Родители видели друг друга в коридоре и приемной. Иногда мы вместе пили кофе с рогаликами и делились записями о лечении и его методах. Но мы были каждый сам по себе, одинокие путешественники с детьми. Мы не имели эмоциональных связей, чтобы переживать за судьбу каждого ребенка. Но мы все еще могли жалеть. Врачи сказали, что рак Эрика был самым тяжелым, и некоторые родители выразили мне свои сожаления.
Мы старались поддержать сына. В первый же вечер мы с ним и его другом начали играть в компьютерную «войнушку» в семь вечера. Мы передавали друг другу контроллер, заказывали пиццу и газировку, улюлюкали, когда стреляли в плохих парней, и снова отрывались на полную катушку.
Вдруг я поднял взгляд и увидел медсестру, которая выглядела очень суровой.
– Я просто хотела предупредить вас, – сказала она. – Сейчас четыре часа утра.
– О боже, прошу прощения.
– Мистер Бертолини, вы не представляете, как чудесно слышать смех на этом этаже.
Эрику предстояло подвергнуться пятидневному облучению всего тела, чтобы разрушить костный мозг. Что это означало на практике, не приходило мне в голову, пока мы не вошли в радиационную комнату. Эрик лег на стол, надел наушники и стал слушать новый альбом Дэйва Мэтьюза. Медсестры наложили ему на область легких металлические пластины, чтобы у него не развились опухоли. Я обратил внимание, что стены были толщиной три фута[31], чтобы быть уверенными, что ни одна из радиоактивных частиц не просочится наружу. Я внезапно осознал, что сейчас произойдет: они собирались обрушить эту огромную металлическую машину на тело моего сына и обжигать его радиацией, словно бомбой в Хиросиме, целый час. Через пять дней его кровь не сможет переносить достаточно кислорода в ткани, они начнут разрушаться, и он умрет, если новый костный мозг не спасет его. Я подумал, что позволяю убить сына, и стал сходить с ума. Меня вывели из палаты, усадили в кресло и дали Валиум.

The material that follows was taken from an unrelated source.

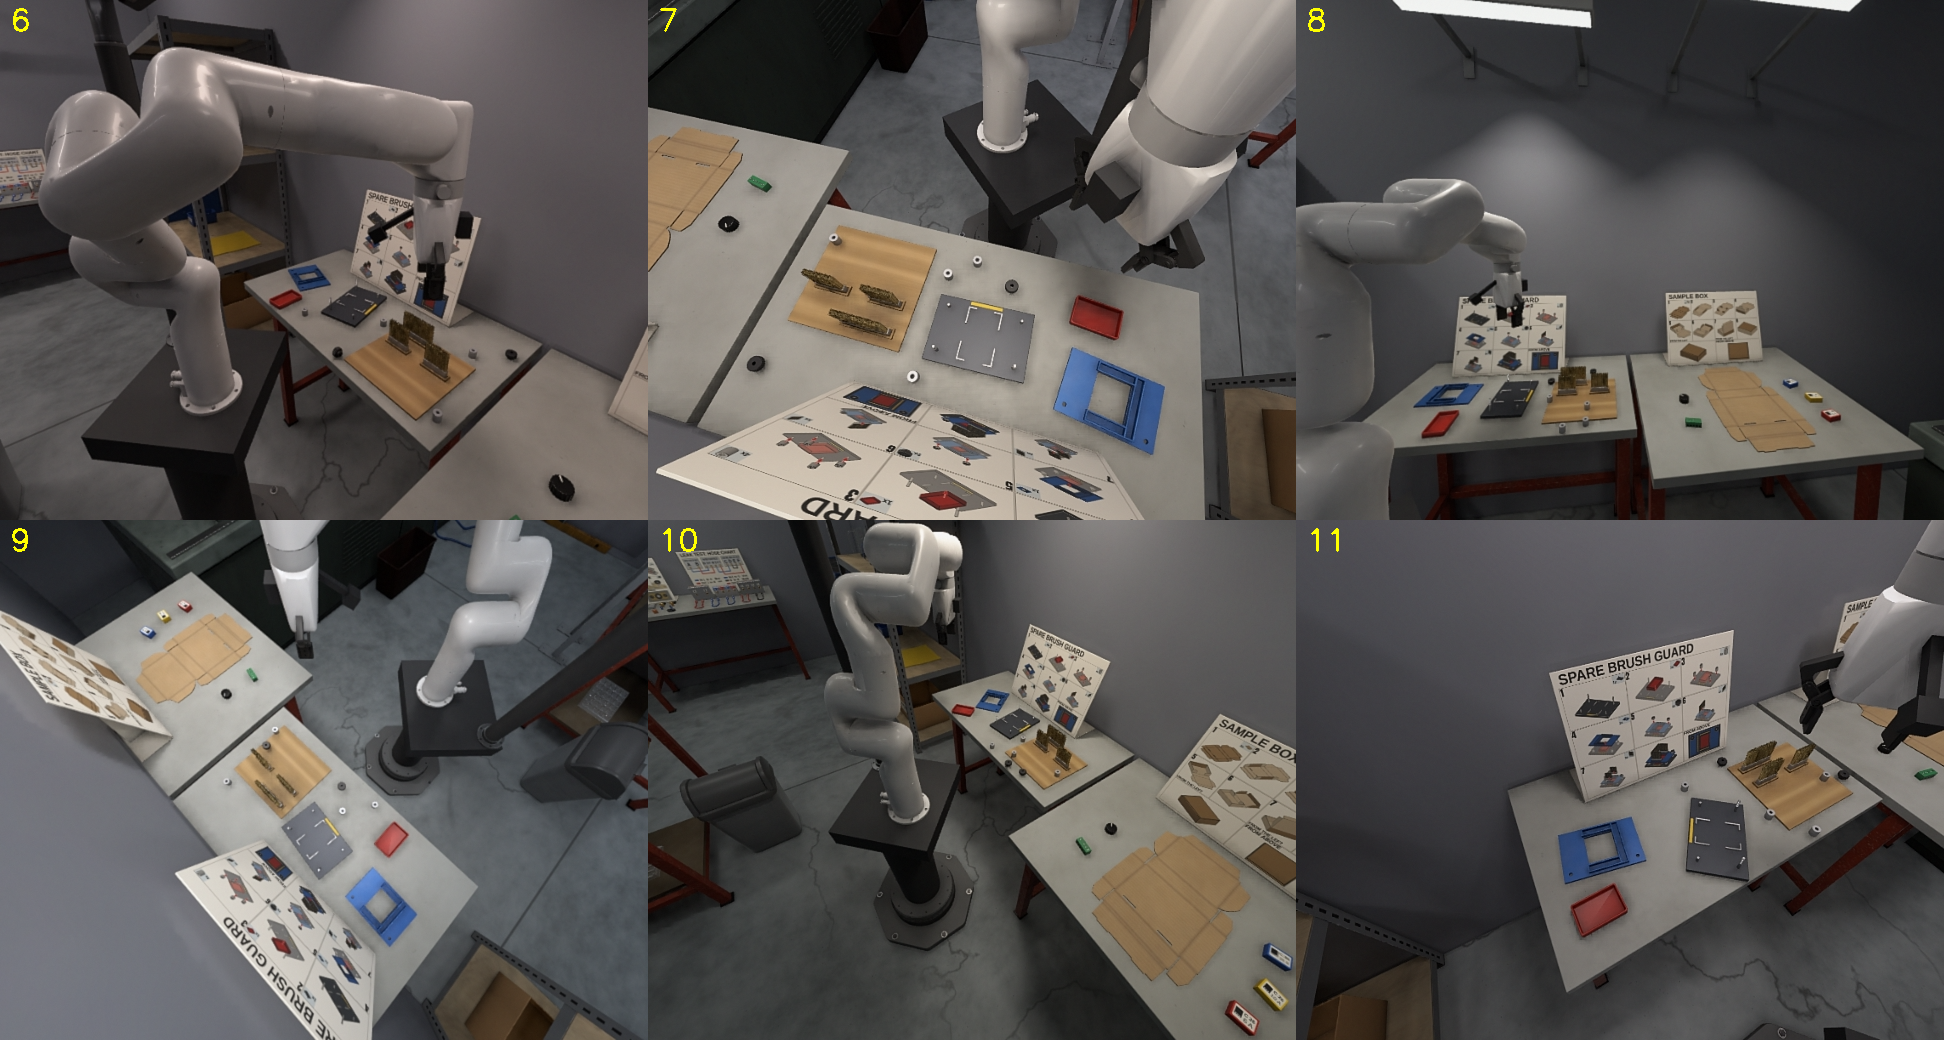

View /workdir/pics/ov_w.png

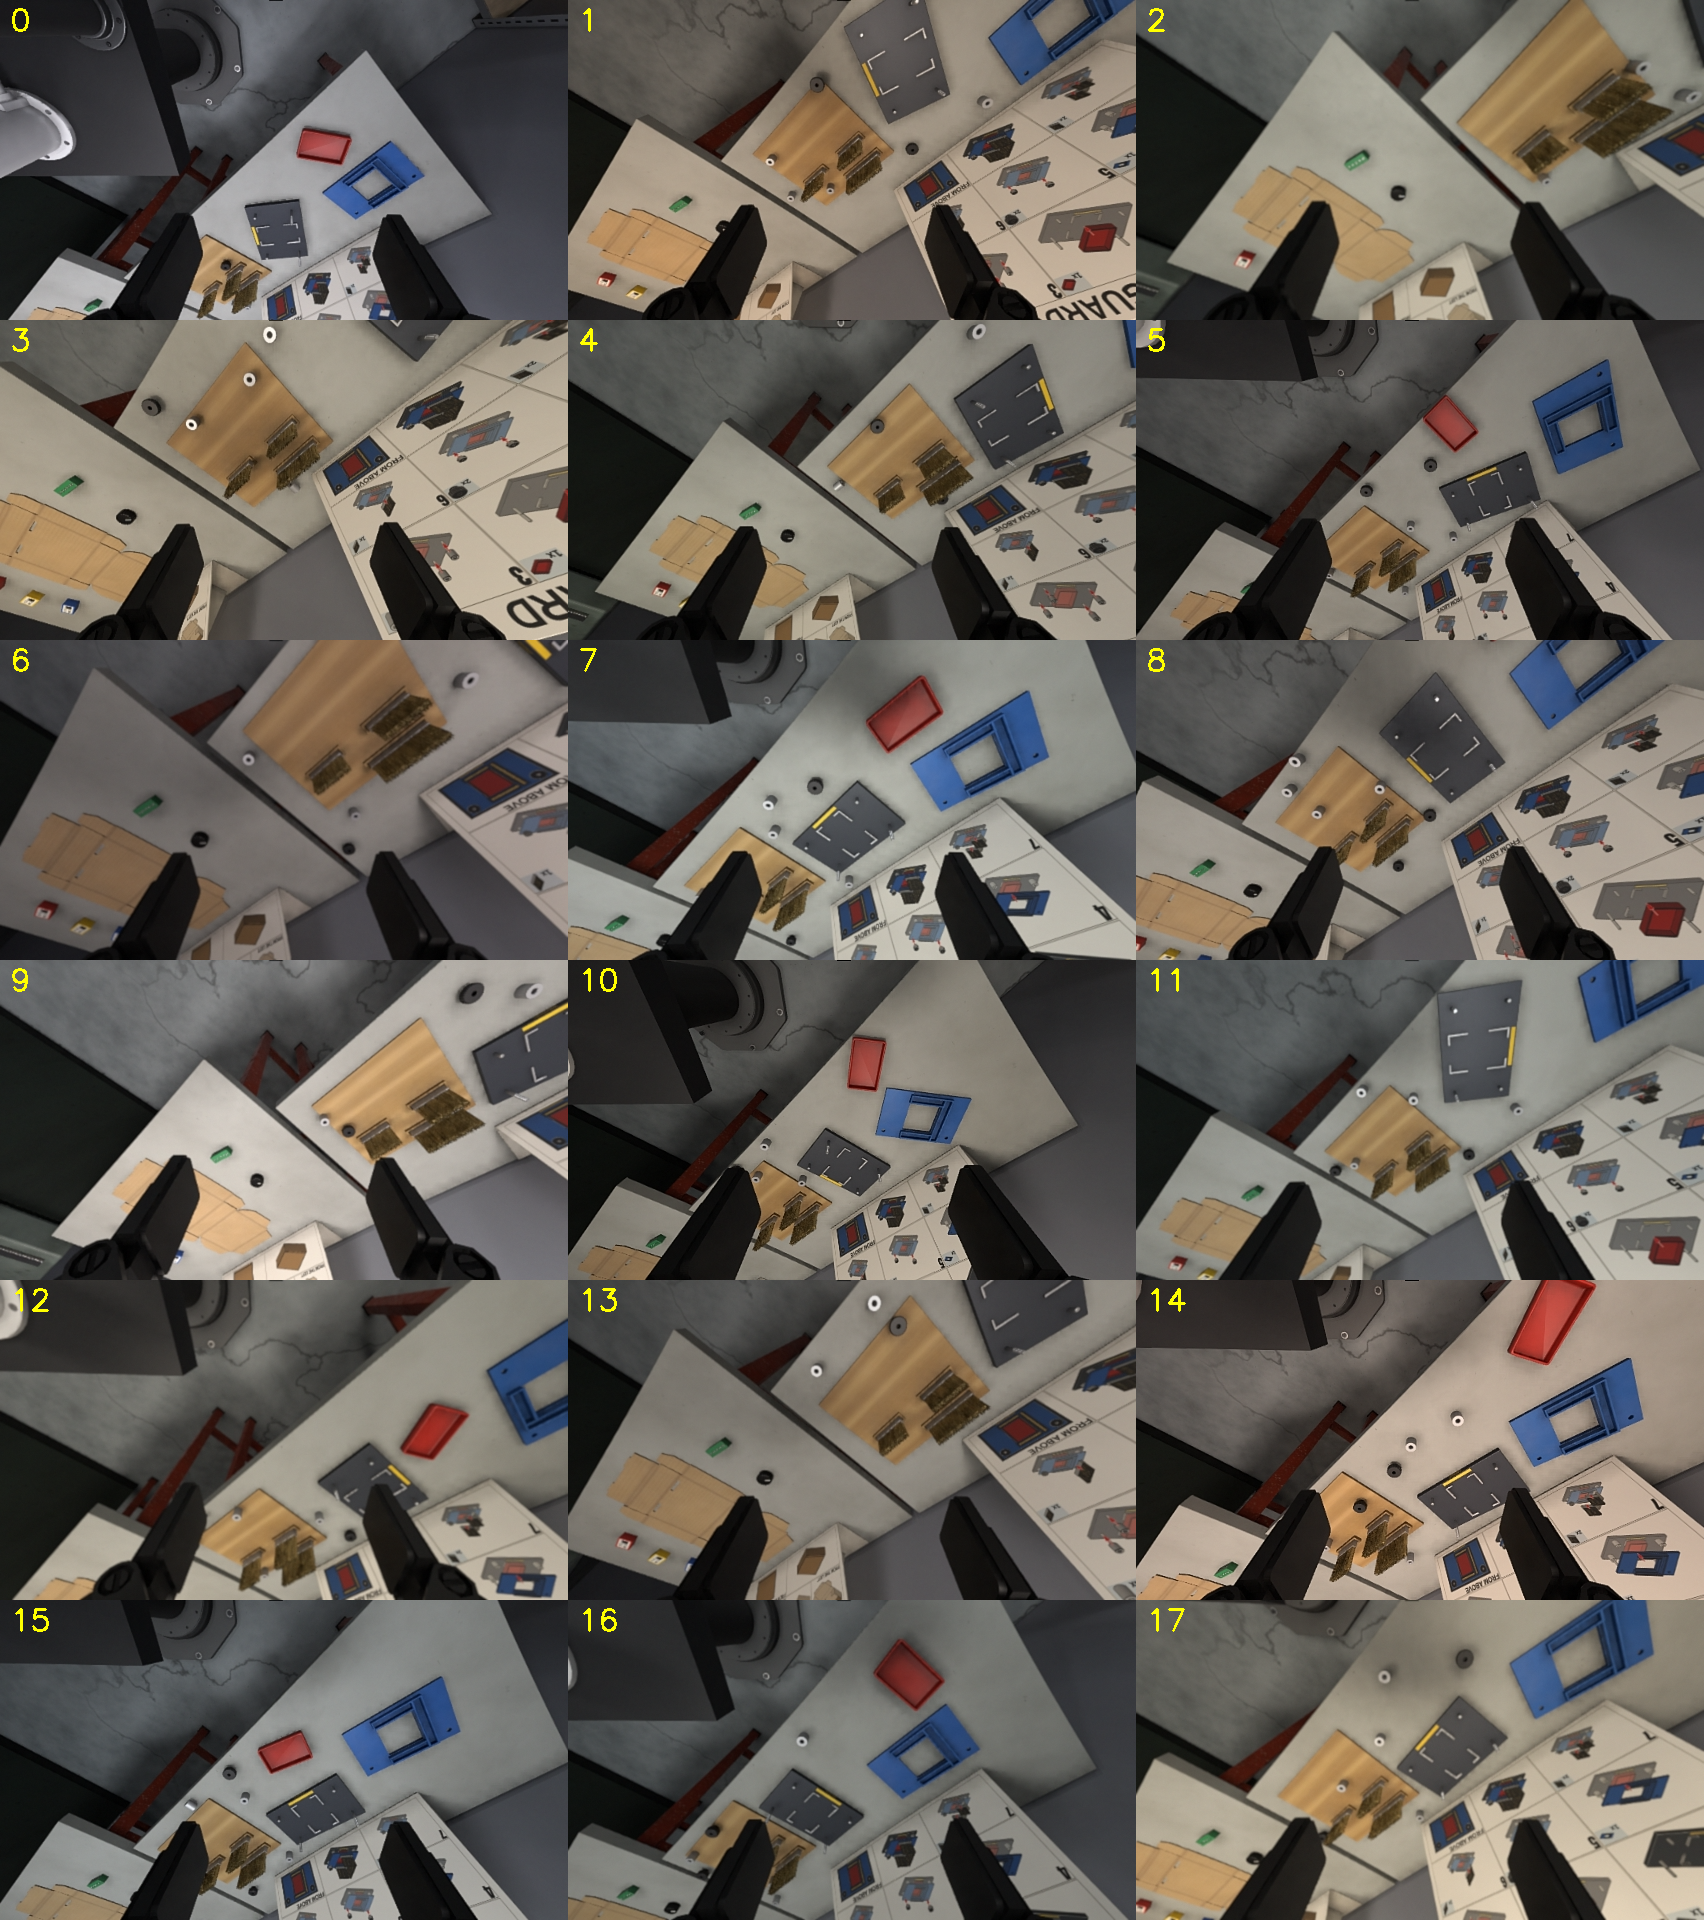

Когда после первого облучения Эрик вернулся в комнату, его вырвало. То же самое было на второй день. В груди у него стоял маленький порт, через который медсестры дважды в день брали кровь для измерения количества белых и красных кровяных телец, тромбоцитов, гематокрита[32] и гемоглобина. Я попросил результаты и записывал числа на доске рядом с телевизором, каждый день подсчитывая снижение. Химиотерапия забрала большую часть волос, теперь Эрик был лысым, бледным и худел все сильнее. Четвертый день был худшим. Было двадцать девятое марта, Страстная пятница. Эрик вернулся в свою комнату истощенный, страдающий от тошноты и близкий к смерти. Но он не жаловался и не спрашивал почему. В субботу мы посмотрели то, что стало нашим любимым телесериалом в больнице – «Таинственный театр 3000 года», в котором были представлены уборщик и два робота, сидящие в первом ряду кинотеатра, смотрящие фильмы ужасов категории B («Капля», «День, когда остановилась Земля[33]», «Кошмар Зомби»). Сериал был чокнутой культовой классикой, но неизменным хитом в нашем углу отделения трансплантации костного мозга, и в ту субботу его было достаточно, чтобы на лице Эрика появилась улыбка.
Мой брат Питер был идеальным донором неподходящего костного мозга.